Boneyard Tools

Inflation Calculator

Inflation quietly raises prices and shrinks what your money can buy. Enter an amount, an average annual inflation rate and a time horizon to see the future cost of the same goods and how much that money is really worth later.

How to use the inflation calculator

  1. Enter the amount of money you have today.
  2. Set an average annual inflation rate and the number of years.
  3. Review the future cost, the real purchasing power and the total price rise.

Examples

1,000 at 6% for 10 years

amount 1000, rate 6%, years 10
Future cost about 1,790.85; today's 1,000 is worth about 558.39 later

Frequently asked questions

What is inflation?

Inflation is the rate at which the general level of prices rises over time. When prices go up, each unit of currency buys a little less than it did before, so the same money stretches less far.

How does inflation erode purchasing power?

As prices rise, a fixed amount of money buys fewer goods and services. This tool divides your amount by (1 + rate) compounded over the years, showing what that money would actually buy in today's terms later on.

How is the future cost worked out?

It compounds your amount by the inflation rate each year: amount times (1 + rate) to the power of the number of years. That gives the price of the same basket of goods after inflation.

What inflation rate should I use?

Use a realistic long-run average for your country.

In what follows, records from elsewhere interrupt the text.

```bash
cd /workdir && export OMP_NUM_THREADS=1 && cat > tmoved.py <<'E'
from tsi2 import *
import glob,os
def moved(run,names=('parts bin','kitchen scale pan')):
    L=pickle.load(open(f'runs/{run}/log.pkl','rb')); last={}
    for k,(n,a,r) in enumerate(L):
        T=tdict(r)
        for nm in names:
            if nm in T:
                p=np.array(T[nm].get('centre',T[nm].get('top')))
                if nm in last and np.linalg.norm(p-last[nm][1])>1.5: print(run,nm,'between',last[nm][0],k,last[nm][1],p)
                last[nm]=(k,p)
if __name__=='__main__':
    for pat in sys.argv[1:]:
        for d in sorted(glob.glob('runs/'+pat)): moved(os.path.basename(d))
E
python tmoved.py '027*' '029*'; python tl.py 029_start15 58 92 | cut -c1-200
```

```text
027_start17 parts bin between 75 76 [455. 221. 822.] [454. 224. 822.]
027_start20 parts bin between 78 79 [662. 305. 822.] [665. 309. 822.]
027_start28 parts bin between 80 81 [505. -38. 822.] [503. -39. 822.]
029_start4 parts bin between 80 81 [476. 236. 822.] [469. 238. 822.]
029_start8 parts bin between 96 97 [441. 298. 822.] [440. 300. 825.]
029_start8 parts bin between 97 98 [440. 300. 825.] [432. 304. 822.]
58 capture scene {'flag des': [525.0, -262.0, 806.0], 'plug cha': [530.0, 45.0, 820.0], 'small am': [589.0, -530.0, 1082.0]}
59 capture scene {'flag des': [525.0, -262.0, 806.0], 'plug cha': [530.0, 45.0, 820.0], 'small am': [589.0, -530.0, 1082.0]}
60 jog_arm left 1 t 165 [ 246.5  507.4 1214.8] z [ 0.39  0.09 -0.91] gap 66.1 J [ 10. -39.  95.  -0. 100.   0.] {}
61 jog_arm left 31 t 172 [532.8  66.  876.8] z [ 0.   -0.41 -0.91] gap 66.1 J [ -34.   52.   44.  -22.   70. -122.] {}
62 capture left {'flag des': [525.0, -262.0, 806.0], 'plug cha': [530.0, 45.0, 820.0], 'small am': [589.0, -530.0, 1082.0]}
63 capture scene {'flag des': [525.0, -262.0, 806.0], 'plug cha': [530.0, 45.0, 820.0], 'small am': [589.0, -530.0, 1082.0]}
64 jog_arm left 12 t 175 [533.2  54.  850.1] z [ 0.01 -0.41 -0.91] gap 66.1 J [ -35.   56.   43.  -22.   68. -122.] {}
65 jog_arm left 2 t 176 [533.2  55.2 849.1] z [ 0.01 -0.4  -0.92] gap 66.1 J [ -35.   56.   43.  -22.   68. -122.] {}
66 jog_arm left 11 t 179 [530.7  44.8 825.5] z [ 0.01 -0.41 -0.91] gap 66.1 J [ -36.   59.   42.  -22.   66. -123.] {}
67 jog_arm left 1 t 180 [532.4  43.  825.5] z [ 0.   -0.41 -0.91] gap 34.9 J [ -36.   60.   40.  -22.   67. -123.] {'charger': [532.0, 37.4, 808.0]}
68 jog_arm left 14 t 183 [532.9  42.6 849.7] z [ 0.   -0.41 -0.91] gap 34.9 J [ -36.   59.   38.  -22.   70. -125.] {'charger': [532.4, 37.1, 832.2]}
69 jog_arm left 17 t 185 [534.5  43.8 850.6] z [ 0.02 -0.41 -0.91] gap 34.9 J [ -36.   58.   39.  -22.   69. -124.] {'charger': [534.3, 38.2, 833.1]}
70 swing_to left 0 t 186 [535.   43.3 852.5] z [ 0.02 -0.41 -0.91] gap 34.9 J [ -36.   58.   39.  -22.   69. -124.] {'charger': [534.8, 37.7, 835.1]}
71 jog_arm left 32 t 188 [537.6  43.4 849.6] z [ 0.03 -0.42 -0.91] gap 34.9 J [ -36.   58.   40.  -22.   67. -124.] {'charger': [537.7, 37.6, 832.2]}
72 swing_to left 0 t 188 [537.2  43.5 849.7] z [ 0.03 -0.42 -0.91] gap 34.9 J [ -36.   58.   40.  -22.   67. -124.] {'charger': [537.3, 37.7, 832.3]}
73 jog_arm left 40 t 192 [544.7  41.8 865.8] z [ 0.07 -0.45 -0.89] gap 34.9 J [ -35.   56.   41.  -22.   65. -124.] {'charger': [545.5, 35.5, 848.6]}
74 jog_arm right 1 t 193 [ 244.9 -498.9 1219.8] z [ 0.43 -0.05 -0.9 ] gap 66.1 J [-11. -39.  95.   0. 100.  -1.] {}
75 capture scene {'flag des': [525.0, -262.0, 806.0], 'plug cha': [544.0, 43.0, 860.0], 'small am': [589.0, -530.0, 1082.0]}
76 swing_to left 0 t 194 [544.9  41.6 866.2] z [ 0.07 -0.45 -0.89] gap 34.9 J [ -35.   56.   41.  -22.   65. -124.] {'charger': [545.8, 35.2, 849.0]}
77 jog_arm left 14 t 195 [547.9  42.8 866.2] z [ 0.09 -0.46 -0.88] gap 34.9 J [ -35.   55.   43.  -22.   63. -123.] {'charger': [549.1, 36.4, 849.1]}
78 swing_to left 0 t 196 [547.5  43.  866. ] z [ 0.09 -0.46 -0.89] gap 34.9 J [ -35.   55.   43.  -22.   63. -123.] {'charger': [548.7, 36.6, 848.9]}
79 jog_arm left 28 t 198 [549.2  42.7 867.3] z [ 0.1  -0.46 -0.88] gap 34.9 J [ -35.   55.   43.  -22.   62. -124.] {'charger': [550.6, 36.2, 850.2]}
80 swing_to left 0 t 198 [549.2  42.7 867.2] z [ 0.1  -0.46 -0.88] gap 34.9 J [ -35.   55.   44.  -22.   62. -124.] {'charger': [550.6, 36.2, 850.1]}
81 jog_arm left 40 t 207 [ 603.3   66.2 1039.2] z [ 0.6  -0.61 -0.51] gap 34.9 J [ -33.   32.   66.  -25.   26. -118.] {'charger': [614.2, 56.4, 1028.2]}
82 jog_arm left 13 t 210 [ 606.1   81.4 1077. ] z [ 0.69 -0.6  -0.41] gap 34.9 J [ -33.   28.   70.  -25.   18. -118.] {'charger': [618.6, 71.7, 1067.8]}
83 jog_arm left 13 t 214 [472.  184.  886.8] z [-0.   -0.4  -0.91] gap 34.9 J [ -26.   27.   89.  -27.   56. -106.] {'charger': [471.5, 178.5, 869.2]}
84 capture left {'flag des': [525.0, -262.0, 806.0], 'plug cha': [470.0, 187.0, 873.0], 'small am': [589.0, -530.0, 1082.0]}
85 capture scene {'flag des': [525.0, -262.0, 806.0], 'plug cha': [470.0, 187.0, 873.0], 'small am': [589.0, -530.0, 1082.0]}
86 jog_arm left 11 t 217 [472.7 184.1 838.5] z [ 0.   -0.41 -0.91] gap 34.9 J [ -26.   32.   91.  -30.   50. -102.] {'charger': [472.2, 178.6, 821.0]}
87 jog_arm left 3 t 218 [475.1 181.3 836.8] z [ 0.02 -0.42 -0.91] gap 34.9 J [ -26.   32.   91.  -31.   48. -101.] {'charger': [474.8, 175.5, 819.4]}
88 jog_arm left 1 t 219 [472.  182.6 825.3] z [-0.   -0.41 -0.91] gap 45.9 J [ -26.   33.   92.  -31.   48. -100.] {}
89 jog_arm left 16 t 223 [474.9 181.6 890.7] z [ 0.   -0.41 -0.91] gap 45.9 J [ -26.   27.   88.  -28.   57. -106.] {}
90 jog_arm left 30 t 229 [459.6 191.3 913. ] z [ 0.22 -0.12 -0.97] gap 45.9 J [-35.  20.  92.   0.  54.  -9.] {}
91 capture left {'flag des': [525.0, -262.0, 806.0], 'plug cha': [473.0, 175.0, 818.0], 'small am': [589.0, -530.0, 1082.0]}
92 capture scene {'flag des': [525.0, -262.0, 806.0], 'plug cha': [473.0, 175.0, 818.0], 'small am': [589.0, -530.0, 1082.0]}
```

Many developed economies target around 2 to 3 percent, while higher-inflation economies often run well above that. Check your local consumer price index for guidance.

What is the difference between real and nominal value?

A nominal value is the plain face amount of money. A real value adjusts for inflation so amounts from different years can be compared on equal footing. The purchasing power figure here is a real, inflation-adjusted value.

Does this predict actual future prices?

No. It assumes a steady average rate you choose. Real inflation varies year to year, so treat the result as an illustration of how prices and value can drift, not a forecast.